Generation of Sarcoma Tumors Within the Left Lung
Anesthesia was induced by an intraperitoneal injection of pentobarbital sodium (50 mg/kg) and 0.1% atropine (0.05 mL/kg). Orotracheal intubation was performed by tracheal insertion of a 16-gauge polyethylene angiocatheter (Becton Dickinson, Sandy, UT) using a laryngoscope. The catheter was connected to a standard rodent ventilator (Model 683, Harvard Apparatus Inc, Les Ulis, France) and ventilation was performed with a mixture of oxygen and 0.5% to 2% isoflurane (Forene, Abbott, Baar, Switzerland). A tidal volume of 10 mL/kg was adjusted with a respiratory rate of 75 to 90 breaths/min. A small left-sided thoracotomy was performed through the seventh intercostal space, and 0.1 mL of MCA cell solution containing 5.0 x 10⁶ viable tumor cells were injected subpleural into the left lower lobe by use of a 27-gauge needle and a 0.3-mL insulin syringe [21]. The thoracotomy was closed in layers, and the endotracheal tube was removed after spontaneous breathing of the animals.

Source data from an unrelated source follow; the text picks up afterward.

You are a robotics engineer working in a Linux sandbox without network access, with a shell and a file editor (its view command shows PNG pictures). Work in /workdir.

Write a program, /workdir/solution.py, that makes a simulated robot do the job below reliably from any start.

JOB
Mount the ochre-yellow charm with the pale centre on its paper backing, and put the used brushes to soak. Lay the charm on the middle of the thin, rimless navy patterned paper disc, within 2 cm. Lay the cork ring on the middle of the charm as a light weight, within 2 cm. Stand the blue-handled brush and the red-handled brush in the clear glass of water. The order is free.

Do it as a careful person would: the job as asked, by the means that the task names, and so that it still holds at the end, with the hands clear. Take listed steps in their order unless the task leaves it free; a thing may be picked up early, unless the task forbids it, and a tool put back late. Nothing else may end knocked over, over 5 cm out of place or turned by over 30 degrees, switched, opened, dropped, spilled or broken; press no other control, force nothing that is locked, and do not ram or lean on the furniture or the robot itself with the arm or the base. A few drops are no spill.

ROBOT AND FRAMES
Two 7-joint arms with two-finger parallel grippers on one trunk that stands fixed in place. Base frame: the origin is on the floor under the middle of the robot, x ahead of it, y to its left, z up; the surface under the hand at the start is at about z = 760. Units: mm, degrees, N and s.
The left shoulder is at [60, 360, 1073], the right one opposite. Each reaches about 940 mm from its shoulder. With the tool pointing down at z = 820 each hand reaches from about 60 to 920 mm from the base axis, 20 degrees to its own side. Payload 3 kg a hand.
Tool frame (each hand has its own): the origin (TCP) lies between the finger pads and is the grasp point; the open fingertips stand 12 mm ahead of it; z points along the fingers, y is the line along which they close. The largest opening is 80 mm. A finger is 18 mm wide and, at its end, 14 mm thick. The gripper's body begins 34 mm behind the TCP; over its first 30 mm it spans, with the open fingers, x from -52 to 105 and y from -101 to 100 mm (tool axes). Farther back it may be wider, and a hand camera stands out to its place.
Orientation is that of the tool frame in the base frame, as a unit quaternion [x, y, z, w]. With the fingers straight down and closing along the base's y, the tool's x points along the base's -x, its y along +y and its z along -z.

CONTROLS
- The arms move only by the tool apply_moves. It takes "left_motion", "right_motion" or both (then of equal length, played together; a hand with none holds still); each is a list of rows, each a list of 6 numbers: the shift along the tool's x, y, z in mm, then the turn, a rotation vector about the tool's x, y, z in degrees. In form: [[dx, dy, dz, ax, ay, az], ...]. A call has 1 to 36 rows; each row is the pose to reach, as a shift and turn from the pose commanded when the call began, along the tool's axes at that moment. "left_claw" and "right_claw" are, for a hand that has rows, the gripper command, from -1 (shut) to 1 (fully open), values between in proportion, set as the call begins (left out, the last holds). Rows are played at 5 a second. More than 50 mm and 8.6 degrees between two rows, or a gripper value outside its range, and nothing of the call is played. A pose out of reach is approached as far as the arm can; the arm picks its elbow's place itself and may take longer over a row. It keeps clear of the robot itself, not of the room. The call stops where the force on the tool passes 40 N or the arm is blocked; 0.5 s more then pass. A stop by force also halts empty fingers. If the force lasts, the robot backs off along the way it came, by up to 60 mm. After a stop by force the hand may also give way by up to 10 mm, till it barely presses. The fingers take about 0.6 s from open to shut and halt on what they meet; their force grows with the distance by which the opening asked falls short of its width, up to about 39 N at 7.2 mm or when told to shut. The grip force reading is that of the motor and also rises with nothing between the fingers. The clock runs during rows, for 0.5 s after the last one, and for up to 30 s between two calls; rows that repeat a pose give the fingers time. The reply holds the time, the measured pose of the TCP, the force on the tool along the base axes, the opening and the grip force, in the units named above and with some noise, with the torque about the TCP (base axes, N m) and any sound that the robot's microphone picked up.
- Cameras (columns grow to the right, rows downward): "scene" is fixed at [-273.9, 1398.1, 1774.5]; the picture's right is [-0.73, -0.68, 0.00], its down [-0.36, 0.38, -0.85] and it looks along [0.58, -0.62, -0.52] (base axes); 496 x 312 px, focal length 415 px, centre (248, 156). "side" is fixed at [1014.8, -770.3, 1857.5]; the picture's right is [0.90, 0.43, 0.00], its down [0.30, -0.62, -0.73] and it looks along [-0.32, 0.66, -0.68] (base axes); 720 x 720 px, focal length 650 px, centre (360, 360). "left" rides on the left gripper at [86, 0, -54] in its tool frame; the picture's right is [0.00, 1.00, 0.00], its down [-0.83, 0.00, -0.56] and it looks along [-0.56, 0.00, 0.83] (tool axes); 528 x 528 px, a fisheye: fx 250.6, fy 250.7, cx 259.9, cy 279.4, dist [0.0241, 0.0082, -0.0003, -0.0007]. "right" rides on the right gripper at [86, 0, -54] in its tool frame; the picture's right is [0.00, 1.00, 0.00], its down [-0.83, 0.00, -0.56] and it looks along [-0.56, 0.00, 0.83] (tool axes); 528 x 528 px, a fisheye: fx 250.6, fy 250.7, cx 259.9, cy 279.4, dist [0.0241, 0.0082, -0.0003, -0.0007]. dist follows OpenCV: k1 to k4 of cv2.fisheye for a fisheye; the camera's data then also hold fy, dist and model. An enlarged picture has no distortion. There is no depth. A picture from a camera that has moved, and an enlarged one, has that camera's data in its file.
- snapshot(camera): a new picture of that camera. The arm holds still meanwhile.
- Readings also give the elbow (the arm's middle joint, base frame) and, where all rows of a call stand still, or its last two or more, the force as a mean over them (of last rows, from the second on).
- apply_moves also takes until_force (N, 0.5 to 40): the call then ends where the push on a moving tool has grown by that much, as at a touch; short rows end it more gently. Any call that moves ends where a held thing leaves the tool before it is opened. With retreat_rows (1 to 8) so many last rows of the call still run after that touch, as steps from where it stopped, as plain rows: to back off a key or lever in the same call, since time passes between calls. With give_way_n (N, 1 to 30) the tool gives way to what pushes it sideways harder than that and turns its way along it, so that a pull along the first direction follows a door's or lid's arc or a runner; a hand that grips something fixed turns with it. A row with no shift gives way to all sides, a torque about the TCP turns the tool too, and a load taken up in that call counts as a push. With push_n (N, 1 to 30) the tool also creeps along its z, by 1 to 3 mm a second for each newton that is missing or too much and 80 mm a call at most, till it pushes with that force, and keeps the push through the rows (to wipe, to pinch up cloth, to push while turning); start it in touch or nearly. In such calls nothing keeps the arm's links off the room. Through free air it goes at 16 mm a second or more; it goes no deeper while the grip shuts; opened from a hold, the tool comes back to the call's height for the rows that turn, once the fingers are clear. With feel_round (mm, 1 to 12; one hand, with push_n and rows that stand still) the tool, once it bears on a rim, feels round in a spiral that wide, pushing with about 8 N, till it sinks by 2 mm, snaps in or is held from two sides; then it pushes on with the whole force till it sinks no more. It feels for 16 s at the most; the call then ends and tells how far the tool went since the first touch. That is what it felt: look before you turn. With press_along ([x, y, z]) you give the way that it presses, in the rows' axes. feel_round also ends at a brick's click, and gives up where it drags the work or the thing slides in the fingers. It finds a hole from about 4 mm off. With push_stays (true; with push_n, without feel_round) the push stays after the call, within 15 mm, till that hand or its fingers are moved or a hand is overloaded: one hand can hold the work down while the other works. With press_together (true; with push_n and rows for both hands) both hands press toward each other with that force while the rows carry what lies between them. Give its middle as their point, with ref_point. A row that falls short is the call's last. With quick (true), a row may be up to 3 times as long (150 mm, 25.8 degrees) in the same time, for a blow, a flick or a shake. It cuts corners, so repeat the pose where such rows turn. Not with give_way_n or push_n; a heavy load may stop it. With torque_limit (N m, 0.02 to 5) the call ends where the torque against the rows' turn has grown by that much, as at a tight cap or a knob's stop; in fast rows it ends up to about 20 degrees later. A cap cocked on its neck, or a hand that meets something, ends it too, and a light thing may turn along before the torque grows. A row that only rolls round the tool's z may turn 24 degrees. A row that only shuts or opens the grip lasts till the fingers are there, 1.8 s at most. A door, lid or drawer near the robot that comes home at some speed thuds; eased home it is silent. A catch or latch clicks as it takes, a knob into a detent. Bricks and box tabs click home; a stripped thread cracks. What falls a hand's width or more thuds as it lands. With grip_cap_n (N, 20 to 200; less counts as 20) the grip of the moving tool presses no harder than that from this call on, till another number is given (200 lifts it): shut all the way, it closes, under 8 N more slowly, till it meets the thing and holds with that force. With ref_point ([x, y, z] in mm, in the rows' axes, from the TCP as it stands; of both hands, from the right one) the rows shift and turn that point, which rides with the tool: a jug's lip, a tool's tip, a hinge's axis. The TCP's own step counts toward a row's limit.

Antegrade Isolated Perfusion of the Left Tumor-Bearing Lung
Ten days after tumor implantation, single-pass antegrade ILP was performed in 36 animals. Eighteen animals were perfused with doxorubicin (Adriblastin, Pharmacia & Upjohn, Dübendorf, Switzerland) and 18 with Liporubicin.

The animals were anesthetized as described. A left-sided thoracotomy was performed through the fourth intercostal space. An operative microscope was used (original magnification x16; Carl Zeiss, Jena, Germany). The inferior pulmonary ligament was divided, and the left lung was retracted anteriorly. The mediastinal pleura were opened, and the left phrenic nerve was preserved.

The left pulmonary artery and vein were dissected. The vessels were encircled with 8-0 Prolene (Ethicon, Somerville, NJ) suture and clamped. Small transverse incisions were performed in the PA and PV distal to the clamps using microvascular scissors, and both vessels were cannulated by use of 2 catheters consisting of a 2-cm polyethylene tube (0.10 mm internal diameter, 0.30 mm outer diameter) connected to 20-cm polyethylene tube (0.30 mm internal diameter, 0.60 mm outer diameter; Clinical Plastic Products SA, La Chaux-de-Fonds, Switzerland).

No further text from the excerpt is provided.